The budget, which passed with only Monica Ratliff dissenting, will give schools $70 per student, to be spent on technology, professional development or new materials to prepare students, teachers and administrators for the new Common Core curriculum and the standardized tests that will come with it. It also spends $24 million over the next two years on 122 math and English teacher advisors and another $8 million on 30 “content coordinators” for science, history, arts and English language development.

Like the teachers union, Ratliff is opposed to teacher advisors.

The absence of any discussion of the budget prior to its passage was particularly notable since the seven-member body had, just last week, postponed approval for the sake of additional discussion. That was already the second draft that Deasy and his team had put together. The slow speed with which the board was moving on the budget was cited as a key reason for Aquino’s resignation and was criticized in the LA Times editorial.

Prior to the vote, the board spent more than an hour discussing a proposed amendment by Steve Zimmer that was first handed to his colleagues as they took their seats, following  a closed-door session ran 90 minutes late.
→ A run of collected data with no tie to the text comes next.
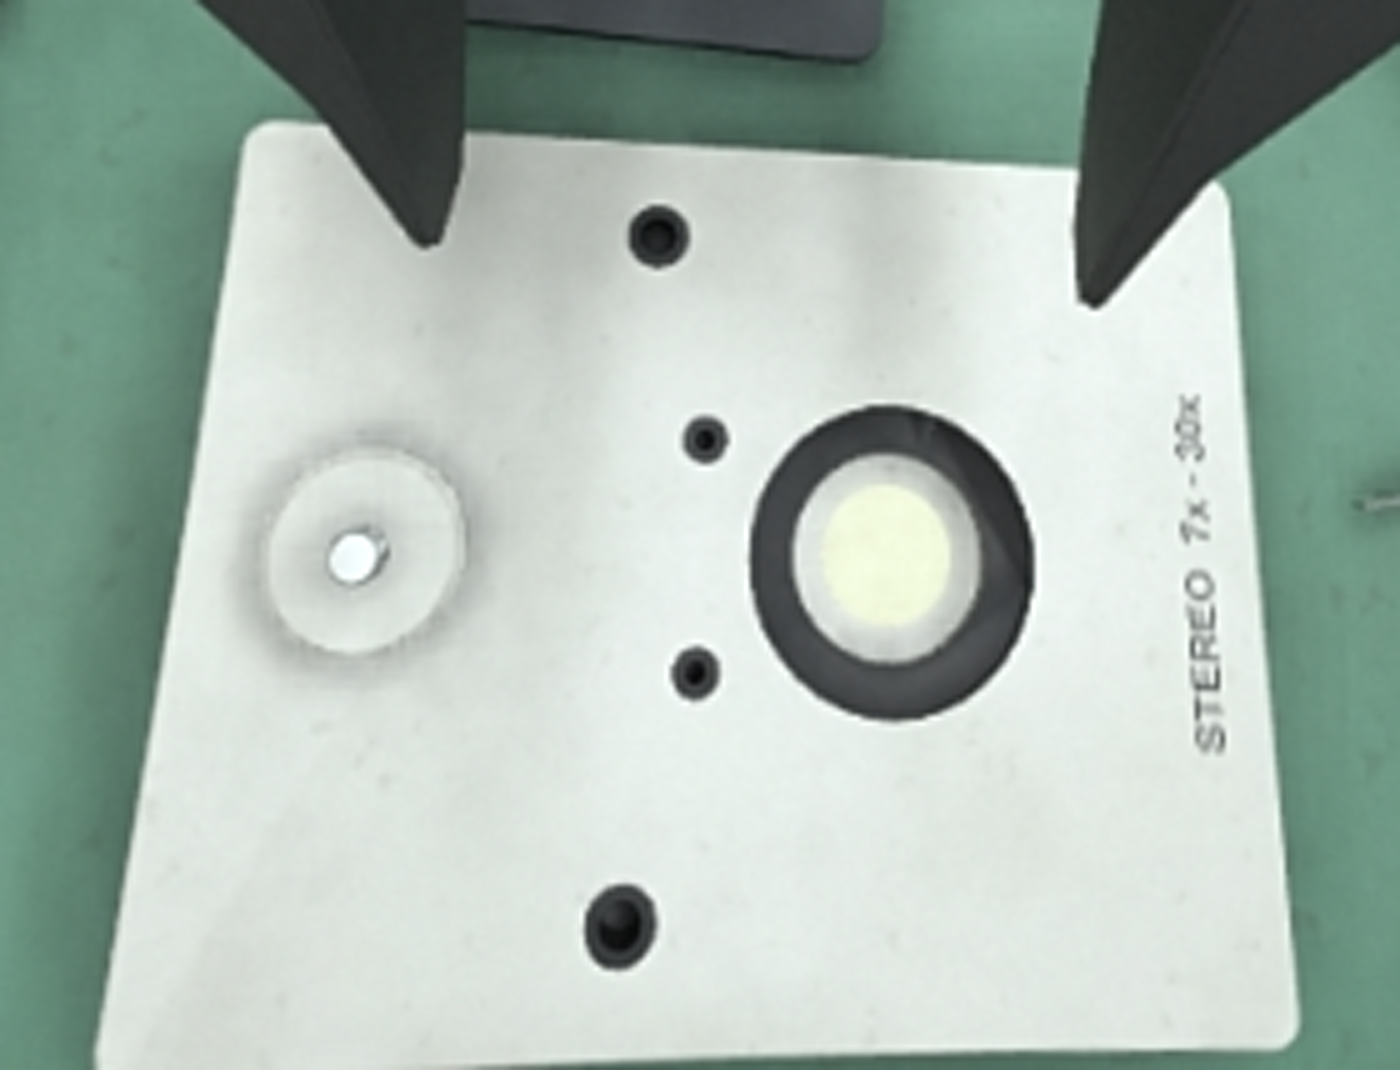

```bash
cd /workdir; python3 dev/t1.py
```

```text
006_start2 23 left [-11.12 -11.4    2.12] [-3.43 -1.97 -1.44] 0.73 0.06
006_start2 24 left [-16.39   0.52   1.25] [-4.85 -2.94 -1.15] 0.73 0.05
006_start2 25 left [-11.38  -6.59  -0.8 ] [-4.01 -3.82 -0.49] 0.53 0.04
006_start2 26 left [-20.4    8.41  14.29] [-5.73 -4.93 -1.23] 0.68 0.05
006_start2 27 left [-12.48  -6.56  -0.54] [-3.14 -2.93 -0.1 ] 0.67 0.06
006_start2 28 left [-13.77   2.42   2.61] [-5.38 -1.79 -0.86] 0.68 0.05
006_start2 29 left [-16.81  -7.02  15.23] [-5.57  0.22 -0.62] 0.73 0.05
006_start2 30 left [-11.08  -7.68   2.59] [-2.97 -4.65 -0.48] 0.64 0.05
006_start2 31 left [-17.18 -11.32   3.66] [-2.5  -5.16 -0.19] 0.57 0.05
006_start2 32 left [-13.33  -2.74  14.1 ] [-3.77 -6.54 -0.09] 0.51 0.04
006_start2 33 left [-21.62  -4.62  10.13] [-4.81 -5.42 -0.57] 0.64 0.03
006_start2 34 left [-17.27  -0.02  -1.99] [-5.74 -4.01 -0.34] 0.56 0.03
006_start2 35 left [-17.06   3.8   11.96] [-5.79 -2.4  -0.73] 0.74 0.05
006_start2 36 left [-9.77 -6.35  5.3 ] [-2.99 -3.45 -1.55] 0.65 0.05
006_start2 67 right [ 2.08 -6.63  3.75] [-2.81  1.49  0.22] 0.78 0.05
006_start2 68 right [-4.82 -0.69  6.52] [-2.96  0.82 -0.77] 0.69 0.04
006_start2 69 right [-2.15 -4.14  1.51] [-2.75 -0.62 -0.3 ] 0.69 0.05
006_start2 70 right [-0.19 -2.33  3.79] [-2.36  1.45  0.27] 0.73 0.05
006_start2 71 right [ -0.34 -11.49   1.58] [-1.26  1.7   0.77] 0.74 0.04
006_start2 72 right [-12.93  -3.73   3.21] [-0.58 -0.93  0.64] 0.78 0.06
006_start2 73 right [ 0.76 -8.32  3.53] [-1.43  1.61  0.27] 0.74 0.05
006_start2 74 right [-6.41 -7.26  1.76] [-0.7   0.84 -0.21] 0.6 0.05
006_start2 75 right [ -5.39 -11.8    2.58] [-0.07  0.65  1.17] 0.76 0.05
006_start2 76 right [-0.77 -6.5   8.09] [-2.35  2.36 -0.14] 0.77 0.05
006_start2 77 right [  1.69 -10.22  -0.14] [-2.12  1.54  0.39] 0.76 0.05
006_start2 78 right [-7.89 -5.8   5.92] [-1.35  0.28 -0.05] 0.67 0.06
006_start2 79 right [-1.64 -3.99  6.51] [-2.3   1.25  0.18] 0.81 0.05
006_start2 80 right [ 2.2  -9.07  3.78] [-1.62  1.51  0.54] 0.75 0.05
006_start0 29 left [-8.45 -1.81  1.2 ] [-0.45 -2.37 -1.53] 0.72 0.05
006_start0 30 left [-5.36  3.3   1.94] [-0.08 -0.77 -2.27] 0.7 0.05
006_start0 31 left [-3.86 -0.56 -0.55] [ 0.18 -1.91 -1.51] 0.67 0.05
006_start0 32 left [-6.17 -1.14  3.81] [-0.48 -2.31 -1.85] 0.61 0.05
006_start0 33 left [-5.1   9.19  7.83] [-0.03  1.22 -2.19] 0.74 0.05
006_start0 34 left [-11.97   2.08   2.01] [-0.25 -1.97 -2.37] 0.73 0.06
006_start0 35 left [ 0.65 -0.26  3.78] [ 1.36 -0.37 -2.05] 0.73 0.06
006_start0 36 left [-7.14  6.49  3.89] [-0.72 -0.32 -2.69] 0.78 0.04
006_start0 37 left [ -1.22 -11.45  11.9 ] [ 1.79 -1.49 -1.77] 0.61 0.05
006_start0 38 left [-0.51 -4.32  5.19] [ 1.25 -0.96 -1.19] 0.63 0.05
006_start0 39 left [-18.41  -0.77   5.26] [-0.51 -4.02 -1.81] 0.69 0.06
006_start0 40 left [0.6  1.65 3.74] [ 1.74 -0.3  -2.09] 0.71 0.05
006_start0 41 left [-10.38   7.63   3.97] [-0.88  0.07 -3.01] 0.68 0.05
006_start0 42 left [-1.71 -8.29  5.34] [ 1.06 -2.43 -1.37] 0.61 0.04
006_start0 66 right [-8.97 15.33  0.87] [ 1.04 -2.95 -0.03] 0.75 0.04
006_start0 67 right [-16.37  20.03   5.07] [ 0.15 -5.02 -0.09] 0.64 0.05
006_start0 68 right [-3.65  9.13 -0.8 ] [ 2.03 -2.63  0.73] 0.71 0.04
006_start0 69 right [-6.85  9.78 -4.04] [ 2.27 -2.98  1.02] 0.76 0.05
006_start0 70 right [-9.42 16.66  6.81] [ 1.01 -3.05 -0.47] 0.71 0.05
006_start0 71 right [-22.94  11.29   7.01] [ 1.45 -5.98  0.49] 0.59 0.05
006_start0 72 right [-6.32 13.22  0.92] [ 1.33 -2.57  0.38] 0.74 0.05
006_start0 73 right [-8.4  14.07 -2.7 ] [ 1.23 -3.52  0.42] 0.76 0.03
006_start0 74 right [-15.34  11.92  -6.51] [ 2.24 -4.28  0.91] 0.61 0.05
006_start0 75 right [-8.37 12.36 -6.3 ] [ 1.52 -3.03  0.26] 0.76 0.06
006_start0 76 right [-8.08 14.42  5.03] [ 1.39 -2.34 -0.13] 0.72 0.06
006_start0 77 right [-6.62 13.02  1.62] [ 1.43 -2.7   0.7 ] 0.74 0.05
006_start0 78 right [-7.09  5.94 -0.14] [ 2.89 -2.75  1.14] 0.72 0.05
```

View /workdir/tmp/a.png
The amendment would have reduced the money to schools to pay for three district-wide Common Core planning days, including one that Zimmer called a “Common Core Convocation” to “bring our entire community together and signal and celebrate the transformation this represents.”

The plan was met with skepticism by Deasy and other Board members.

“I am particularly opposed to a ‘Common Core Convocation’” said Ratliff, who usually votes along with Zimmer. “I think the money should go to the schools.”

“I am trying to be aspirational,” said Zimmer, defending his amendment. “I just wanted to throw that idea out there.”

Board President Richard Vladovic supported the amendment, saying, “I see tremendous value in having everyone march to the same tune,” though he added of Common Core training: “This is not the end all be all. This will be an evolving process and take 10 to 15 years.”

Eventually, the Board rejected the change by a vote of 4 to 3, with Ratliff and, perhaps most surprisingly, Bennett Kayser joining with Monica Garcia and Tamar Galatzan in voting no. Like Ratliff, Kayser said he preferred more money be given directly to schools.

After the meeting, Zimmer told reporters he was disappointed his amendment didn’t pass, but added, “I introduced the amendment to guide the debate substantively, and I believe that happened… I feel that it’s important to have substantive direction and real clear choice.”